ATTRIBUZIONI E FUNZIONI
DEL CONSIGLIO D'AMMINISTRAZIONE

Al Consiglio di Amministrazione spetta:

a) eleggere il Presidente, fl Vice Presidente, il Segretario, il Tesoriere;

b) approvare, entro il mese di dicembre, il bilancio preventivo e redigere, entro il mese di marzo, il bilancio consuntivo dell'esercizio precedente;

c) provvedere a predisporre i mezzi necessari e le opere per l'attuazione delle deliberazioni assunte;

d) ricevere, amministrare e conservare il patrimonio della Fondazione;

e) preparare e diffondere informazioni sui propositi e sulle attività della Fondazione;

f) promuovere e sviluppare le attività della Fondazione;

 g) formulare e approvare eventuale regolamento interno;

 h) compiere ogni altro atto di ordinaria e straordinaria amministrazione a norma di legge.
 
 

Art. VIII

ATTRIBUZIONI E FUNZIONE DEL PRESIDENTE

Il Presidente ha la rappresentanza legale della Fondazione di fronte ai terzi e in giudizio ed esercita tutte le funzioni esecutive per legge attribuite all 'Amministrazione.

Inoltre il Presidente:
a) convoca il Consiglio di Amministrazione (con avviso scritto o telefonico almeno tre giorni prima, salvo casi d'urgenza) e lo presiede proponendo gli argomenti da trattare nelle rispettive adunanze;

b) firma gli atti e quanto occorra per l'esplicazione di tutte le iniziative che vengono deliberate;

c) sorveglia il buon andamento amministrativo della Fondazione;

e) cura l'osservanza dello Statuto; 

e) cura i rapporti con l'Autorità Tutoria.
 
 

Art. IX

DELIBERAZIONI DEL CONSIGLIO

a) Le adunanze del Consiglio di Amministrazione sono valide se è presente almeno la metà più uno dei membri che lo compongono, i quali possono farsi rappresentare con delega da altro membro ed ogni Consigliere non può rappresentare per delega che un solo membro.

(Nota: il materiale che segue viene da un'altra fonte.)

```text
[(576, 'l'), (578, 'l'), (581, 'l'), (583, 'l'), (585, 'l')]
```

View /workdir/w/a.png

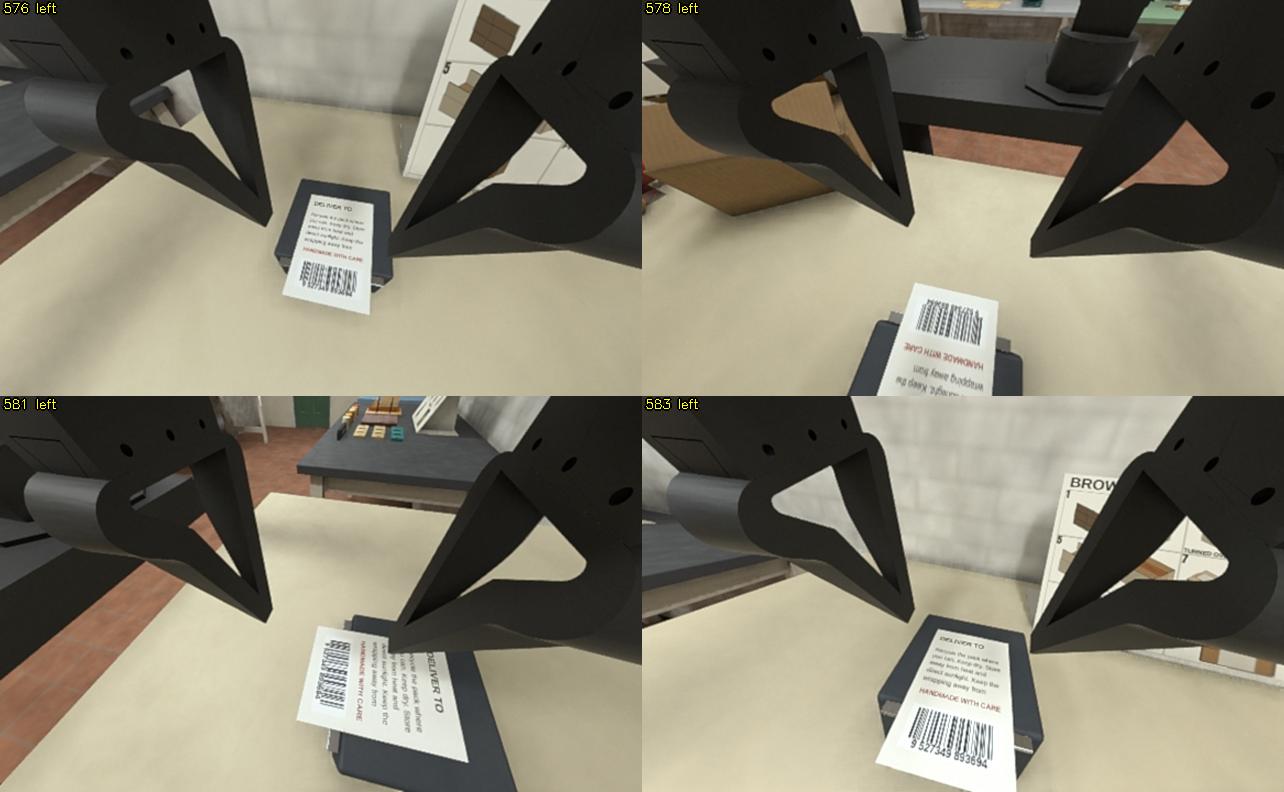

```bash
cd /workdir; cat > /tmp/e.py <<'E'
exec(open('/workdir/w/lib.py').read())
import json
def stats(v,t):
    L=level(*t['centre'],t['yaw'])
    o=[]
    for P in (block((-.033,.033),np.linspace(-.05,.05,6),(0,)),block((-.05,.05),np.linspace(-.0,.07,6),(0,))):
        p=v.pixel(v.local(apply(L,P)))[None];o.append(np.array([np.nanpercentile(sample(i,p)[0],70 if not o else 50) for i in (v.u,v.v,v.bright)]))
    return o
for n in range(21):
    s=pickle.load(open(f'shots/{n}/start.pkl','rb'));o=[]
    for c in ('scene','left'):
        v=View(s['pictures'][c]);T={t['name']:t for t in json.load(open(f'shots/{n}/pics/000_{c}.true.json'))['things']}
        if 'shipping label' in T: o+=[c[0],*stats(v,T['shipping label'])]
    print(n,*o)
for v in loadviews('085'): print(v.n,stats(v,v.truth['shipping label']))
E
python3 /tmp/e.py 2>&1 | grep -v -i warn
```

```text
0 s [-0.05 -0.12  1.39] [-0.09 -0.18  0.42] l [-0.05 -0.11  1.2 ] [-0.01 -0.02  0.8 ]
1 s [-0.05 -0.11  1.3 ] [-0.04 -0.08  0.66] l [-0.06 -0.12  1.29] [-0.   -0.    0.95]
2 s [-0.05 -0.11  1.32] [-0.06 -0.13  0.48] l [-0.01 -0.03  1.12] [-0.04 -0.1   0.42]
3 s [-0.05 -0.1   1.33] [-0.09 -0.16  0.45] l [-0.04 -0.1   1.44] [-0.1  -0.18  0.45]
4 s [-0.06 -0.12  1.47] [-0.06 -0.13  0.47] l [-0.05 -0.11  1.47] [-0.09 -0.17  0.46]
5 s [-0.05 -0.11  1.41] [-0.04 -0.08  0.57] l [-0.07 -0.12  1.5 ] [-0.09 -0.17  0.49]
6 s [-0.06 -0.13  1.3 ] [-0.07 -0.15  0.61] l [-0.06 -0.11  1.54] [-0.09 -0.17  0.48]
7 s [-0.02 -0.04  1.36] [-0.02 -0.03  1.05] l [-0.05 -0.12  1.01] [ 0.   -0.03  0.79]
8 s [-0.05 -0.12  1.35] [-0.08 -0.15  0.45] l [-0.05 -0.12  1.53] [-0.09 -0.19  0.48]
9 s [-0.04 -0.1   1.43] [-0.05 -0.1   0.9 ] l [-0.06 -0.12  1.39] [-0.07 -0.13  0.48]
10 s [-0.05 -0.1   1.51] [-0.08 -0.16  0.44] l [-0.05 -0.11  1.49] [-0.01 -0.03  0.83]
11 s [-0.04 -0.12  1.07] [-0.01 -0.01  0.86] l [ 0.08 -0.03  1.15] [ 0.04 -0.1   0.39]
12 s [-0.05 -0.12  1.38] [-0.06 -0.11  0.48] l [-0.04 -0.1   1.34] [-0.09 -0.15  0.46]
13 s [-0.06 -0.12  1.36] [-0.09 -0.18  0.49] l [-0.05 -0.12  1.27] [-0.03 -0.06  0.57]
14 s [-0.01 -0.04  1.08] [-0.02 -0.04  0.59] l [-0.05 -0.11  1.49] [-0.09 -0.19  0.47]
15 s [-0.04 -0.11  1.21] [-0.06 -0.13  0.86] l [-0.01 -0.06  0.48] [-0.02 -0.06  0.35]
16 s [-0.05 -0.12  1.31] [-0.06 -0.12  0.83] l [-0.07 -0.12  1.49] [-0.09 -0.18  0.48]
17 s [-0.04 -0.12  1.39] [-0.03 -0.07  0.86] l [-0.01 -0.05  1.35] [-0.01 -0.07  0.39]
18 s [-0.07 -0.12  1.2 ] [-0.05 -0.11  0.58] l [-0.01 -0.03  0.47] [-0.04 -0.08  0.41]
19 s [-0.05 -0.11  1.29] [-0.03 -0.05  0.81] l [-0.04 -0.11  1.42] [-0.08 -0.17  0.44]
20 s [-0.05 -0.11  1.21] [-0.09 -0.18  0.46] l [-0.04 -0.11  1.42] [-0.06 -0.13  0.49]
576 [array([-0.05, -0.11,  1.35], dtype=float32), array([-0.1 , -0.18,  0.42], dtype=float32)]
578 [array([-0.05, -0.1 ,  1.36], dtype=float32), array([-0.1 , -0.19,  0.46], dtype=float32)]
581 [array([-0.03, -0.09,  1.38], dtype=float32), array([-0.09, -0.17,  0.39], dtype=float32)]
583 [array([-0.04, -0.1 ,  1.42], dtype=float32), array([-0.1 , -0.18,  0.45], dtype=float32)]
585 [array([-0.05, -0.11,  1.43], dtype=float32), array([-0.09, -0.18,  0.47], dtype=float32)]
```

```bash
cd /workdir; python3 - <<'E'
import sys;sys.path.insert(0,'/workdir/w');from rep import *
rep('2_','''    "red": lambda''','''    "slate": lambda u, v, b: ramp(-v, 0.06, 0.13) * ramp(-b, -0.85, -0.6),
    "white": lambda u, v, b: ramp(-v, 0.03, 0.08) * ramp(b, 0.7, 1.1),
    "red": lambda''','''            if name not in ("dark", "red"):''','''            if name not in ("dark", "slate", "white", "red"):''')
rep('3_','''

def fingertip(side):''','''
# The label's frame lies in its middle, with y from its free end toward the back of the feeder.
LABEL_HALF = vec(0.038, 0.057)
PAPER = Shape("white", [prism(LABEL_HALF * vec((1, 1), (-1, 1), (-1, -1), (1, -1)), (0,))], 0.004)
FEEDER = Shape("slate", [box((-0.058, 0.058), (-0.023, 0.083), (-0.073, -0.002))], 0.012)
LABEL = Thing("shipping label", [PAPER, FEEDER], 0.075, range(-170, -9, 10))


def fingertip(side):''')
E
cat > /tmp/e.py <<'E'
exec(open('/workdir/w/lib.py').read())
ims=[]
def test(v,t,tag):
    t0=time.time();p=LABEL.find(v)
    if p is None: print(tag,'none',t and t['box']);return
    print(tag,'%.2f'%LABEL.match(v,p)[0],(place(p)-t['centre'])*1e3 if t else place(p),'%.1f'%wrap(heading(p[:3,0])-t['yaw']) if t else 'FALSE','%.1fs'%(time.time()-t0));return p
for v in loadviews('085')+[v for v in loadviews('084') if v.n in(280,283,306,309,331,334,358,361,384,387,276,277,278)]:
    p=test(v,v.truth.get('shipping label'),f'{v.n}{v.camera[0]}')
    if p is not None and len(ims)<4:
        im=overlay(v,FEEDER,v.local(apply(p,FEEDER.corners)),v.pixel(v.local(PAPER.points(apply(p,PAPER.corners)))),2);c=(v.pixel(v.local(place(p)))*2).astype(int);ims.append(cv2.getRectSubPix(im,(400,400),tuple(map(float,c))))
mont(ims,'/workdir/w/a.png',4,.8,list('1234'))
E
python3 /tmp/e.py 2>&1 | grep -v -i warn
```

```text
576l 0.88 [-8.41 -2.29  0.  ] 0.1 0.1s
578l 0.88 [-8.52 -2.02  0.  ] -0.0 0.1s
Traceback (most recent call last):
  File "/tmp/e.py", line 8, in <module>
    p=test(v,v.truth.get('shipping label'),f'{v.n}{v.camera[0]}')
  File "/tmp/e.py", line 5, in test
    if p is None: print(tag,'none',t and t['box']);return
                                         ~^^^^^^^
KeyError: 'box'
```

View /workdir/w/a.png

b) Le deliberazioni sono prese con la maggioranza dell'ottanta per cento dei presenti a votazioni palesi, salvo per le questioni personali che lo sono a schede segrete.

è) I verbali delle deliberazioni del Consiglio di Amministrazione devono essere trascritti in ordine cronologico in apposito registro e devono essere sottoscritti dal Presidente e dal Segretario.
 
 

Art. X

SEGRETARIO, TESORIERE

Il Consiglio di Amministrazione nomina un Segretario ed un Tesoriere a norma dell'art. VII.

Il Segretario ed il Tesoriere sono scelti fra i membri del Consiglio di Amministrazione o tra i Soci del Rotary Club di Chivasso.

Durano in carica tre anni e sono rieleggibili.
 
 

Art. XI

REVISORI DEI CONTI

I Revisori dei Conti, in numero di tre effettivi e due supplenti, sono eletti o nominati dal Rotary Club di Chivasso fra i propri Soci.

Essi durano in carica tre anni e sono rieleggibili.

I Revisori dei Conti nominano, nel loro ambito il Presidente del proprio Collegio.
 
 

Art. XII

ESERCIZIO FINANZIARIO

L'esercizio finanziario della Fondazione ha inizio il primo gennaio e termina il trentun dicembre di ciascun anno. Il primo esercizio ha inizio dal giorno della costituzione e termina al trentun dicembre dell'anno successivo.
 
 

Art. XIII

LEGISLAZIONE

La Fondazione per quanto è nel suo scopo agisce in conformità e adesione alle leggi emanate od emanande in materia di beneficenza, istruzione, educazione, cultura e, in particolare, di tutela e conservazione delle cose di interesse artistico, storico, archeologico e culturale.
 
 

Art. XIV

CASI DI ESTINZIONE

L'estinzione della Fondazione, oltreché nei casi previsti dalla legge, sarà determinata anche nel caso di impossibilità di costituire il Consiglio di Amministrazione per cessazione del Rotary Club di Chivasso.
 
 

Art. XV

DEVOLUZIONE DEL PATRIMONIO

Nel caso di estinzione della Fondazione per qualsiasi ragione o causa, il suo patrimonio deve essere devoluto al Rotary Club di Chivasso.